You could put on a shirt or whatever, carefully reseal the bag, and get out of there. Makeup, when required, went on in the corridor outside; there was some mirror left, beside the derelict elevator, a Fuji biofluorescent strip glued above it.
There was a strong piss smell beside the elevator this morning, so she decided to skip the makeup.
You never saw anybody in the building, but you heard them sometimes; music through a closed door, or footsteps just gone around a corner at the far end of a corridor. Well, that made sense; Mona had no desire to meet her neighbors either.

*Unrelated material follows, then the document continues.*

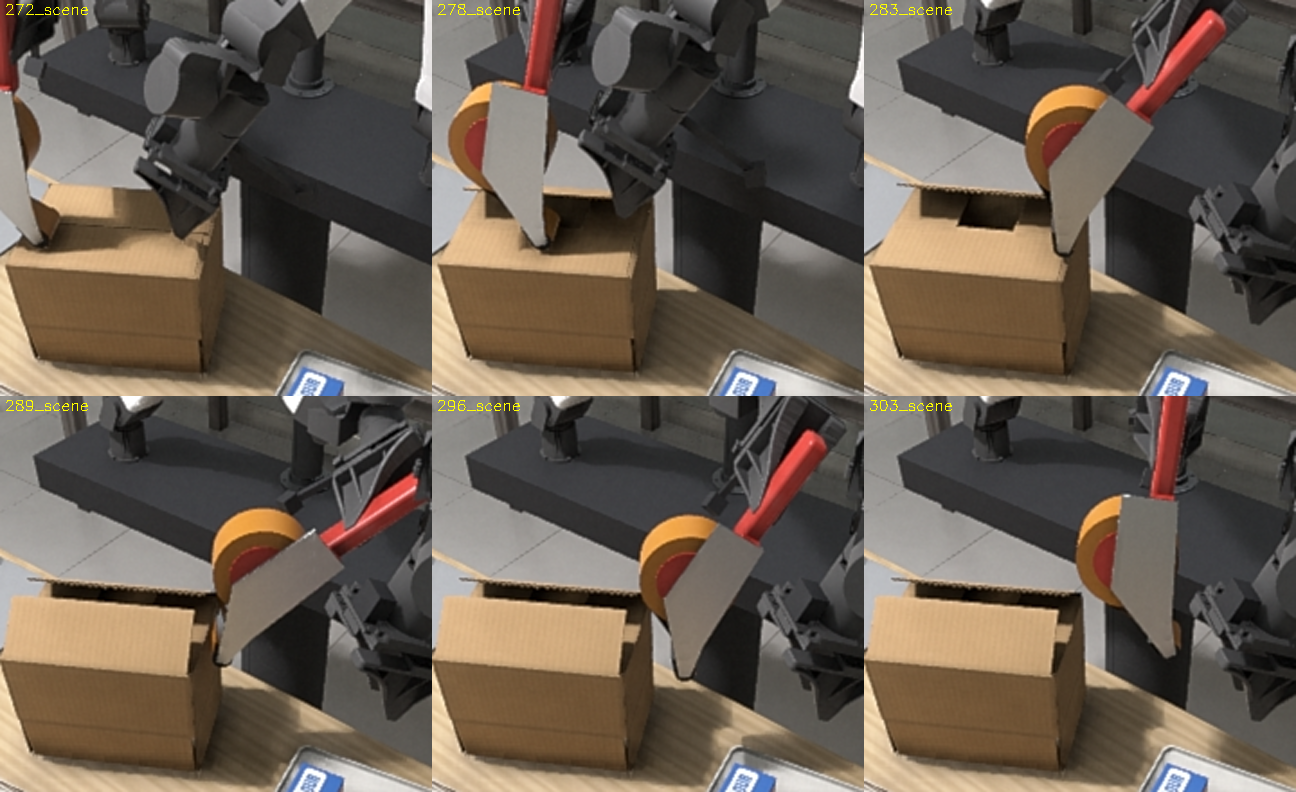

She took the stairs down three flights and into the gaping dark of the underground garage. She had her flashlight in her hand, found her way with six quick little blinks that steered her around stagnant puddles and dangling strands of dead optic cable, up the concrete steps and out into the alley. You could smell the beach, sometimes, in the alley, if the wind was right, but today it just smelled of garbage. The side of the squat towered away above her, so she moved fast, before some asshole decided to drop a bottle or worse. Once she was out on the Avenue, she slowed, but not too much; she was conscious of the cash in her pocket, and full of plans for spending it. Wouldn’t do to get taken off, not when it looked like Eddy had wrangled them some kind of ticket out. She alternated between telling herself it was a sure thing, that they were practically gone, and warning herself not to get her hopes up. She knew Eddy’s sure things: hadn’t Florida been one of them? How it was warm in Florida and the beaches were beautiful and it was full of cute guys with money, just the spot for a little working vacation that had already stretched into the longest month Mona could remember. Well, it was fucking hot in Florida, like a sauna. The only beaches that weren’t private were polluted, dead fish rolling belly-up in the shallows. Maybe the private stretches were the same, but you couldn’t see them, just the chainlink and the guards in shorts and cop shirts standing around. Eddy’d get excited by the weapons the guards carried and describe each one to her in numbing detail. He didn’t have a gun himself, though, not as far as she knew, and Mona figured that was a good thing. Sometimes you couldn’t even smell the dead fish, because there was another smell, a chlorine smell that burned the roof of your mouth, something from the factories up the coast. If there were cute guys, they were still tricks, and the ones down here weren’t exactly offering to pay double.